How could these newcomers dare to propose what has already been settled by the IBRP 23 years ago? The IBRP’s overbearing contempt (the same that Marx detected in Proudhon) for these first efforts by elements of the class is really discouraging! Just as well that this came from the “only valid pole of regroupment”, to use the endlessly repeated expression of their adorers the IFICC!
As for Il Partito, it simply put forward every disagreement imaginable (to a group which had only just come into existence!), beginning with the question of the party, with an argumentation so feeble as to border on the ridiculous: “What is perhaps the most obvious point is the conception of the party; our party considers that we are the continuation of the historic party created by Marx and Engels, and which has never ceased to exist since then despite the difficult epochs it has gone through, and that the torch of marxist doctrine has always been kept alight thanks to organisations like the Italian Communist Left or the Russian Bolshevik party”. Keeping marxist doctrine alive is precisely at the heart of the NCI’s existence. But any reason is enough to avoid any political confrontation!
As we can see from these two replies, the perspectives for newly emerging groups would be dark indeed if all that existed in the camp of the Communist Left were the organisations that wrote these replies. They consider new groups from the lofty heights of their sectarian ramparts, and offer no perspective other than an integration as a group into the “international regroupment” of the IBRP or individual integration into the PCInt. These positions are light-years removed from those adopted by Marx, Engels, Lenin, the Third International, or the Italian Fraction of the Communist Left.
After the failure of their Appeal, it is thus hardly surprising that the comrades of the ICC decided to move closer to the ICC. This led us to send a delegation to Buenos Aires in April 2004, which undertook many discussions with the members of the NCI on subjects such as the union question, the decadence of capitalism, the functioning of revolutionary organisations, the role of their statutes, and the unity of the three components of the proletariat’s political programme: political positions, functioning, and behaviour. We proposed that a general meeting should be held, and the latter decided to undertake regular discussions on the decadence and decomposition of capitalism, the statutes, and our texts on organisation and functioning, etc., with a view to joining the ICC: “Following the internationalist visit of the ICC, the members of the nucleus consider unanimously that this visit far surpassed our expectations, not only in terms of the level of agreement that we have reached but also by the important steps forward that this visit allowed us to make (…) Thus, while our aim was already our integration into the ICC, this visit better allowed us to understand concretely not only this international current and its programme, but also its internationalist conduct” (Resolution by the NCI, 23rd April, 2004).
The danger of gurus
Following our delegation’s visit, the group agreed to participate in the ICC’s press by writing articles on the situation in Argentina. These contributions were very positive, in particular an article denouncing the piquetero movement which has proven very useful in laying bare the pseudo-revolutionary myths put about by the leftists and the “anti-globalisation” groups.

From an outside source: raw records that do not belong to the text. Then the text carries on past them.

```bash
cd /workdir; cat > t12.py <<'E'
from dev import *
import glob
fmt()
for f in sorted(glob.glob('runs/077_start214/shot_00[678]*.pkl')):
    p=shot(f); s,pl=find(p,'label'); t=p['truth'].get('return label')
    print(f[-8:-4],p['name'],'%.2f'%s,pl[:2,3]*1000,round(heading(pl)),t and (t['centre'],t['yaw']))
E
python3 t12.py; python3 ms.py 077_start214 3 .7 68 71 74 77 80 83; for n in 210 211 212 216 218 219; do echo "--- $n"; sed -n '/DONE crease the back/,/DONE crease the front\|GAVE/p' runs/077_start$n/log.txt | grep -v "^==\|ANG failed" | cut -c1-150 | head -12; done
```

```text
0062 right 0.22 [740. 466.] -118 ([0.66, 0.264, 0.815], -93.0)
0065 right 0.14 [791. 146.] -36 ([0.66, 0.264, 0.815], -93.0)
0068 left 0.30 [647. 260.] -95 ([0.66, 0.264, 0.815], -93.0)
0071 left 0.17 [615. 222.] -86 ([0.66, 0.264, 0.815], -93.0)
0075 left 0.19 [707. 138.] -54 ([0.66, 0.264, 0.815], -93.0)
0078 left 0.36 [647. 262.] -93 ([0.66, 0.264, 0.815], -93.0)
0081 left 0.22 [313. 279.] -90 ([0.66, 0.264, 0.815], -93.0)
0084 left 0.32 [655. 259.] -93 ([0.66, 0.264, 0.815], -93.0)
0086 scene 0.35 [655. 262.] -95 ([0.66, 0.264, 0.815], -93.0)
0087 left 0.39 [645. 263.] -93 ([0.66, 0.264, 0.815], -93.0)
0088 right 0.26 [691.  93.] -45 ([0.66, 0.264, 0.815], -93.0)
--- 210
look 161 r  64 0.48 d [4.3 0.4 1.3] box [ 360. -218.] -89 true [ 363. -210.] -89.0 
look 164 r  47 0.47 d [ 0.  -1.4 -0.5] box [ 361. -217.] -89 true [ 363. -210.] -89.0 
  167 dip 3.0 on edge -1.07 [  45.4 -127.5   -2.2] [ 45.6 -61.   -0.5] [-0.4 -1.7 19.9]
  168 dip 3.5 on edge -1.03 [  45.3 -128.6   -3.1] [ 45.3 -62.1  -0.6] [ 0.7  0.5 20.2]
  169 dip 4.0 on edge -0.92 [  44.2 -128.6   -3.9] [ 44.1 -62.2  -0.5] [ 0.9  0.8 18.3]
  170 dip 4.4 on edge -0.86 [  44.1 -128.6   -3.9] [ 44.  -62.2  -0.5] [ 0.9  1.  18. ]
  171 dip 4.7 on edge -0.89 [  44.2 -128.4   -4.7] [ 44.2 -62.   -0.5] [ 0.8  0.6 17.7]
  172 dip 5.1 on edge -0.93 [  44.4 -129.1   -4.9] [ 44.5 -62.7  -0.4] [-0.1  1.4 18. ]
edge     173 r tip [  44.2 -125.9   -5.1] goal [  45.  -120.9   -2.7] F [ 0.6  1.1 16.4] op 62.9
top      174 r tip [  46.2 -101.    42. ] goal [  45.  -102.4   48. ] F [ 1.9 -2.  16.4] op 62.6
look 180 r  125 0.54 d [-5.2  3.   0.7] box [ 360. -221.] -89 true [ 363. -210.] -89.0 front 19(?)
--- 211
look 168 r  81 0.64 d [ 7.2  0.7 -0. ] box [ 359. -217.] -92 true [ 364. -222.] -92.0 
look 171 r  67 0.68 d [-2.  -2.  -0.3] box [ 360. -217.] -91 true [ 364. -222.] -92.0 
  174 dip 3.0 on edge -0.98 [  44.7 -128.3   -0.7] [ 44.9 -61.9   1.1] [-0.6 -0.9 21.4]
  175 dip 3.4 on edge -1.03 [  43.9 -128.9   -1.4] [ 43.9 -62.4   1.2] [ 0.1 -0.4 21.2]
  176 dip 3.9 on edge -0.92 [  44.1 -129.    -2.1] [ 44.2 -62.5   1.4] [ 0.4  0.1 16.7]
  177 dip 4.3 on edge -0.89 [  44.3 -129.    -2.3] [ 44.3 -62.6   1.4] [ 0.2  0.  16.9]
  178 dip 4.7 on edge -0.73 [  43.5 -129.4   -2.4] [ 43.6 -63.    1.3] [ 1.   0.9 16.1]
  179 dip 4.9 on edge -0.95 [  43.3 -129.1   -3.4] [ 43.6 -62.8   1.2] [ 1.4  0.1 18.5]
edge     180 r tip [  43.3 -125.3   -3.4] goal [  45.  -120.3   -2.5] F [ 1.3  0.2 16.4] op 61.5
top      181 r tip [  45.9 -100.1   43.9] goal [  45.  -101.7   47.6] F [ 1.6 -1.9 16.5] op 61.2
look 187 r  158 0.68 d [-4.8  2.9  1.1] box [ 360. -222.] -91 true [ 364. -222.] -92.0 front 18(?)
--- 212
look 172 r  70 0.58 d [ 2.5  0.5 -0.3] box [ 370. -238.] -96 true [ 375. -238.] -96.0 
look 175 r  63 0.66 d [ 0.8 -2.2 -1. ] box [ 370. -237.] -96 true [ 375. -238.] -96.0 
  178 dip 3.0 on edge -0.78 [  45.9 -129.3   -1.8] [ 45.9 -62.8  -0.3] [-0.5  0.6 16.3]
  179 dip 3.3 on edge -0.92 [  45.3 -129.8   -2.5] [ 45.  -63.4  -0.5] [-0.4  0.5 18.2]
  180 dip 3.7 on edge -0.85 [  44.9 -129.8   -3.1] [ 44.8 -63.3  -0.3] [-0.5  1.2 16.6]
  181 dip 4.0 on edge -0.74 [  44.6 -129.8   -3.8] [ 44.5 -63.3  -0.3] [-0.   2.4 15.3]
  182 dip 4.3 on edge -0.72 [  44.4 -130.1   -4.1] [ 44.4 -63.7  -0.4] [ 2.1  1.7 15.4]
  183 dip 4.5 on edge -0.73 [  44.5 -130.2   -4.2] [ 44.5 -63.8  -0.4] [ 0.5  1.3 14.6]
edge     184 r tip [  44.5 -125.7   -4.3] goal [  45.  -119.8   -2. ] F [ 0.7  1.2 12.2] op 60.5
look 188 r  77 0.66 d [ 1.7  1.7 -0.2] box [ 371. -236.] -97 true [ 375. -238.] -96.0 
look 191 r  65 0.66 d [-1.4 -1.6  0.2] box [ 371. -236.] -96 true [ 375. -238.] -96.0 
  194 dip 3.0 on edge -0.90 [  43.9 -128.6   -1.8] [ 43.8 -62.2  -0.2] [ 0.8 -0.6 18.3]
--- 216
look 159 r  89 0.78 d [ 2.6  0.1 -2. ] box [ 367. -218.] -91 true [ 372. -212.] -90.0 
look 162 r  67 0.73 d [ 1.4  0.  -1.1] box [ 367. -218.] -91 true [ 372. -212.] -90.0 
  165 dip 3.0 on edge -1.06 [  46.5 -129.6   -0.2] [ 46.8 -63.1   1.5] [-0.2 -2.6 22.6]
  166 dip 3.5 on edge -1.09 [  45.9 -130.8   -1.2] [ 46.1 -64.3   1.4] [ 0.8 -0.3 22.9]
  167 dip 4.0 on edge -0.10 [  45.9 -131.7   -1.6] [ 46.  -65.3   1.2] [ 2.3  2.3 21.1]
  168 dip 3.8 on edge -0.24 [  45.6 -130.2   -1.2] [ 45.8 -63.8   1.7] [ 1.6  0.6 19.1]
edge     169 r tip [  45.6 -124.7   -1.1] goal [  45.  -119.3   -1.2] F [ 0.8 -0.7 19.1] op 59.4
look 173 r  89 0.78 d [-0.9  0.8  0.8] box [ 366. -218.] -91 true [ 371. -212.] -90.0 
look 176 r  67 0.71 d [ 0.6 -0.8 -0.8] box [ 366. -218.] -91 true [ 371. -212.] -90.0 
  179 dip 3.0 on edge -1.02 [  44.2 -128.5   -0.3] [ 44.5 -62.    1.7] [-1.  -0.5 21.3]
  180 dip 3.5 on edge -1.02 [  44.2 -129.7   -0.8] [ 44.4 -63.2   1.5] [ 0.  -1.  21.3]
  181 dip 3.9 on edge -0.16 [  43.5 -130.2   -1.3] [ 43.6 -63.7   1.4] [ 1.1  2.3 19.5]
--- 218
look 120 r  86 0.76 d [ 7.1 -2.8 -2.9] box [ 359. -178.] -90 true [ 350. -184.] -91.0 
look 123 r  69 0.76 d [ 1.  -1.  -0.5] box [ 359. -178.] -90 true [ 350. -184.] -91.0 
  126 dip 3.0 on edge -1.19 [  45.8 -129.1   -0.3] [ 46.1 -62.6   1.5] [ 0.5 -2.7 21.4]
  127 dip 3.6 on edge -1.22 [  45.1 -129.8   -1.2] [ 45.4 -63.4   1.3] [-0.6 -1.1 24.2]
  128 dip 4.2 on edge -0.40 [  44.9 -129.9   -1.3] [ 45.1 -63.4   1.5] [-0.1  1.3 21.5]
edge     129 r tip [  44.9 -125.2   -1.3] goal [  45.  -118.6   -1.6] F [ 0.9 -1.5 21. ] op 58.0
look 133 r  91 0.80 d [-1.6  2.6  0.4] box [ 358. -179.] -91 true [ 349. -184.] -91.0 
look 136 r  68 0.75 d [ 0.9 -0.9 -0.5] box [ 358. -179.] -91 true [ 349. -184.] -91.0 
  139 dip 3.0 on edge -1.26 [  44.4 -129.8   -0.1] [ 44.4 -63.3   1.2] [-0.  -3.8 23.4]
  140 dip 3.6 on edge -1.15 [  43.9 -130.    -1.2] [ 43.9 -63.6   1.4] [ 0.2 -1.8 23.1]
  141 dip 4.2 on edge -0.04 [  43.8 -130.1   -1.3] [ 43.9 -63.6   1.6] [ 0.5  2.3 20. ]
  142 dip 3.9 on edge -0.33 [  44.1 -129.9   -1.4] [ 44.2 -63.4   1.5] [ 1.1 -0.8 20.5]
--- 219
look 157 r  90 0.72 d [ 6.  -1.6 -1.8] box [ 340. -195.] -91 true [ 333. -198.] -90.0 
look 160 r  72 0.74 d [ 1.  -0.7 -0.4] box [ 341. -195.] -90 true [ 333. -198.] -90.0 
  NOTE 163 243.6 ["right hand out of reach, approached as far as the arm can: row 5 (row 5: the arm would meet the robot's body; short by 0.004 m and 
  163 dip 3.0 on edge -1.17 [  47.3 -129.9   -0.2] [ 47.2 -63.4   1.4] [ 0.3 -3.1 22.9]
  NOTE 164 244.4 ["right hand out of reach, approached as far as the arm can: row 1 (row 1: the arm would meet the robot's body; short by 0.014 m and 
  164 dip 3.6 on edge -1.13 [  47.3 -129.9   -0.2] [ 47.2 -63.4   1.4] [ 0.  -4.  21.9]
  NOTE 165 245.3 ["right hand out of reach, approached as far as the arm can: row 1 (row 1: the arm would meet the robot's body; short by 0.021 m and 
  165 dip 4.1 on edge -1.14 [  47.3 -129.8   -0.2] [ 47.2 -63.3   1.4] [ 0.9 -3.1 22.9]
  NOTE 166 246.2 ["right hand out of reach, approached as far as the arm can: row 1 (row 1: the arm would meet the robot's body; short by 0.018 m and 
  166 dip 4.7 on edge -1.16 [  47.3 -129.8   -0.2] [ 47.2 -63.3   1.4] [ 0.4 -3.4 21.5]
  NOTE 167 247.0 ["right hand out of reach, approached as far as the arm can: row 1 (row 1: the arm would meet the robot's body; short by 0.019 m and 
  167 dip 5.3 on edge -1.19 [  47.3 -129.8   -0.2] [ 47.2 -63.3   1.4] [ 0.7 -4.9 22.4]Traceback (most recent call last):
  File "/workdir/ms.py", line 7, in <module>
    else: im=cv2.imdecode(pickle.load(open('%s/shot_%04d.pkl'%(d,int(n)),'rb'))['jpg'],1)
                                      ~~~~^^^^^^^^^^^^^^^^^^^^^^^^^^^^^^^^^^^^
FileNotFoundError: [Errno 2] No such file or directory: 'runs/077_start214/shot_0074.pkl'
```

Amongst the subjects debated with the NCI, we should emphasise the debate on the behaviour which ought to exist within a proletarian organisation, and which must be inspired by the nature of the future society for which it struggles. Does the end justify the means? Can we achieve communism, a society of the free community of all human beings, while practising slander, informing, manipulation, theft – practices which destroy all trace of sociality at the roots? Should the communist militant generously contribute the best of himself to the cause of human emancipation, or can he on the contrary contribute to the cause while also seeking personal benefit, or personal power, using others as pawns to serve his own particular objectives?
These discussions provoked a debate in depth in the NCI on the question of the behaviour of the IFICC, which led the group to adopt a resolution on the 22nd May 2004 which condemned this gang of scoundrels and, “after reading the publications of both the ICC and the Internal Fraction of the ICC, considered that the latter has adopted a behaviour which is foreign to the working class and to the Communist Left”.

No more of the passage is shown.